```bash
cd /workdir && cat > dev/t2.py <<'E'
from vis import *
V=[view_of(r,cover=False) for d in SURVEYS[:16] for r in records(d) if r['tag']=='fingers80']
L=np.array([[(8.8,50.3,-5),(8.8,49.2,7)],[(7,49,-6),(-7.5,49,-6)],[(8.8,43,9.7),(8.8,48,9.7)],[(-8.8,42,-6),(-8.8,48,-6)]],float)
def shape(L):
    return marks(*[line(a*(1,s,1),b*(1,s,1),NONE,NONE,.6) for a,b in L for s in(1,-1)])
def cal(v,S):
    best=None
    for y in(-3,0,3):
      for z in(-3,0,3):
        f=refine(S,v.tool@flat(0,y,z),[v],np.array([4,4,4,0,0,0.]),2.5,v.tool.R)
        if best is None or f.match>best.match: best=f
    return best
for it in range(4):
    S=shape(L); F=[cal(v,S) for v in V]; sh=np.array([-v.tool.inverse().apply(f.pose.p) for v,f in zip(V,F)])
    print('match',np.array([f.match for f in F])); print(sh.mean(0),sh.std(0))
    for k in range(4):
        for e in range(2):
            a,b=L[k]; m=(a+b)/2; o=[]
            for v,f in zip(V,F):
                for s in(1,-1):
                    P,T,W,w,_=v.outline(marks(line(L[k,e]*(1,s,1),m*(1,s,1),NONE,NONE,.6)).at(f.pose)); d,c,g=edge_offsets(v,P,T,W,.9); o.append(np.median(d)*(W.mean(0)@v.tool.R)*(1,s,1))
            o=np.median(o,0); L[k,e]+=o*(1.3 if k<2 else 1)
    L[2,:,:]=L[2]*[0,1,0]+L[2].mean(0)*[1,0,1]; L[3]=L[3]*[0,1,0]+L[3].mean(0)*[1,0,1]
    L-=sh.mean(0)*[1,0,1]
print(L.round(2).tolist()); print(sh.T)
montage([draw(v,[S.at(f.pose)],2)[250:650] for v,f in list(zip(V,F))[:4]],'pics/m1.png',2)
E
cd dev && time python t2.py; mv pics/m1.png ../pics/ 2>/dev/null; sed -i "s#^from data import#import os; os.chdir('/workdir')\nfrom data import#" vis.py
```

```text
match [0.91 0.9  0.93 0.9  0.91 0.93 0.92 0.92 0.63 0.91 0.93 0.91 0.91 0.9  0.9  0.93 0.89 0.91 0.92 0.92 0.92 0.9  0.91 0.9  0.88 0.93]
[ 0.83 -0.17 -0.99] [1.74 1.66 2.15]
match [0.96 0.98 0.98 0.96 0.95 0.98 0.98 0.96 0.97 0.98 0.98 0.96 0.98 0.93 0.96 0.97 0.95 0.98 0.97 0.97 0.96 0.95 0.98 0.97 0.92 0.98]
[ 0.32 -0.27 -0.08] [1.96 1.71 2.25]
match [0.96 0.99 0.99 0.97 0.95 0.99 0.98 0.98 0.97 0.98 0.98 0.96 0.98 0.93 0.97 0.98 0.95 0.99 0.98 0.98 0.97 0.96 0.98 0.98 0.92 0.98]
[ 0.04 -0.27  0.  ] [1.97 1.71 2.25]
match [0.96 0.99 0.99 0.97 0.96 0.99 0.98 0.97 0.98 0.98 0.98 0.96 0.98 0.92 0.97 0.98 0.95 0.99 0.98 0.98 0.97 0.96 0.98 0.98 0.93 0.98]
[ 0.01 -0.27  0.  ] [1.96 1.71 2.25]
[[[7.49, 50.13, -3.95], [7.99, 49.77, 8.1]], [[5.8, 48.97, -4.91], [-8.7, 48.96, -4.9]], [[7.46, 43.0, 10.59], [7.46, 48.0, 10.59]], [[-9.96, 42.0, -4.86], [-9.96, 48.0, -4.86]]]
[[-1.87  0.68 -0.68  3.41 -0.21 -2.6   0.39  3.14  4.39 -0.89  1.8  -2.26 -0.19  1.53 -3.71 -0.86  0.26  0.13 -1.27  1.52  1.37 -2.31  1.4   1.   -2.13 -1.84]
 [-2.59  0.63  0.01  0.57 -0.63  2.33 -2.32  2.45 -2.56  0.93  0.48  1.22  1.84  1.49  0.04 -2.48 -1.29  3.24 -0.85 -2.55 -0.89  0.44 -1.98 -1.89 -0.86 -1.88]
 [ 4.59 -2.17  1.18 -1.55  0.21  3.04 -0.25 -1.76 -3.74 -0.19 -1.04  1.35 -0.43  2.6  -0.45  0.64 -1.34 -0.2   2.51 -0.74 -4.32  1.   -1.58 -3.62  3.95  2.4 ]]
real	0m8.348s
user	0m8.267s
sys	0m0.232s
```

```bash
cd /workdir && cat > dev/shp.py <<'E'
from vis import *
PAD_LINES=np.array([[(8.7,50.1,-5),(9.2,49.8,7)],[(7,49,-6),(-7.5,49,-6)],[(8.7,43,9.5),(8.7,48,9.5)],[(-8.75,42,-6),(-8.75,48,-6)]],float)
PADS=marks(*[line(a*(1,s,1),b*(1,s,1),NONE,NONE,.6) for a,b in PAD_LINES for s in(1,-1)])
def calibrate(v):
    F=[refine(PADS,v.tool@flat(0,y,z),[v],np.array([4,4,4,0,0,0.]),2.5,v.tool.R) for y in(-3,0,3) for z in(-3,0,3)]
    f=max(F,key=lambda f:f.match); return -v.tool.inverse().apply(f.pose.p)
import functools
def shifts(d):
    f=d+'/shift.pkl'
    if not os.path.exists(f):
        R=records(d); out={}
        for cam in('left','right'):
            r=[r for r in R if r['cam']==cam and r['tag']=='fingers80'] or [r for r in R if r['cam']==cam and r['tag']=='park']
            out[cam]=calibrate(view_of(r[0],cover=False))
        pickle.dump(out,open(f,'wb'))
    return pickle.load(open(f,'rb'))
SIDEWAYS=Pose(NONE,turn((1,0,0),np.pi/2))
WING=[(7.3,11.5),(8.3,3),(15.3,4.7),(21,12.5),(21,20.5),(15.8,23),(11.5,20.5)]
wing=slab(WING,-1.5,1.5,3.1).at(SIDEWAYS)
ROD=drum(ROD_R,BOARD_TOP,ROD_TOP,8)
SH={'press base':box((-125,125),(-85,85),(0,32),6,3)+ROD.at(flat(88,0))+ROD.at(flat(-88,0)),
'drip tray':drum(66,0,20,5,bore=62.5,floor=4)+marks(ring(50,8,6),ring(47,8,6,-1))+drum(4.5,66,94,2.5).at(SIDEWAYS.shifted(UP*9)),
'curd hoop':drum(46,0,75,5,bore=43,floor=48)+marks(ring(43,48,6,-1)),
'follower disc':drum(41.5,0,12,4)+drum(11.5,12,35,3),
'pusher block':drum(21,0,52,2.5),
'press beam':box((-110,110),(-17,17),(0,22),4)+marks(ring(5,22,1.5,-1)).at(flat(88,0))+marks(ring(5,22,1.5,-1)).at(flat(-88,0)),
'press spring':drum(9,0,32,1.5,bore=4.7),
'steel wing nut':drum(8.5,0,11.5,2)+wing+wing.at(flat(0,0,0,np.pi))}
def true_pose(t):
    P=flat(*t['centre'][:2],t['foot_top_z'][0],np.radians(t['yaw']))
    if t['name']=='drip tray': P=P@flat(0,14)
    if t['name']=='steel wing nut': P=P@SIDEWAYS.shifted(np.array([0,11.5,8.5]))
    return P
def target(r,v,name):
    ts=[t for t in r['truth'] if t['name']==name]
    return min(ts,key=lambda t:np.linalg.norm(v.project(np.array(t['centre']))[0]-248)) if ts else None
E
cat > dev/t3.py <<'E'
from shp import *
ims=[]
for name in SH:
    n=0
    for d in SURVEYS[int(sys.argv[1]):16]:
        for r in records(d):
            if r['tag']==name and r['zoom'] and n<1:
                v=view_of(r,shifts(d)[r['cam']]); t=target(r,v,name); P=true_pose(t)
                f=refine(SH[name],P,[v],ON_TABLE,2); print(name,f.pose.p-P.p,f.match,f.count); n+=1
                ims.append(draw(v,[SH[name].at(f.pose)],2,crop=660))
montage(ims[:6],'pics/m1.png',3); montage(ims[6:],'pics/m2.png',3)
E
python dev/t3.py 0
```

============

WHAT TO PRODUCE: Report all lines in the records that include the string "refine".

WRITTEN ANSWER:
        f=refine(S,v.tool@flat(0,y,z),[v],np.array([4,4,4,0,0,0.]),2.5,v.tool.R)
    F=[refine(PADS,v.tool@flat(0,y,z),[v],np.array([4,4,4,0,0,0.]),2.5,v.tool.R) for y in(-3,0,3) for z in(-3,0,3)]
                f=refine(SH[name],P,[v],ON_TABLE,2); print(name,f.pose.p-P.p,f.match,f.count); n+=1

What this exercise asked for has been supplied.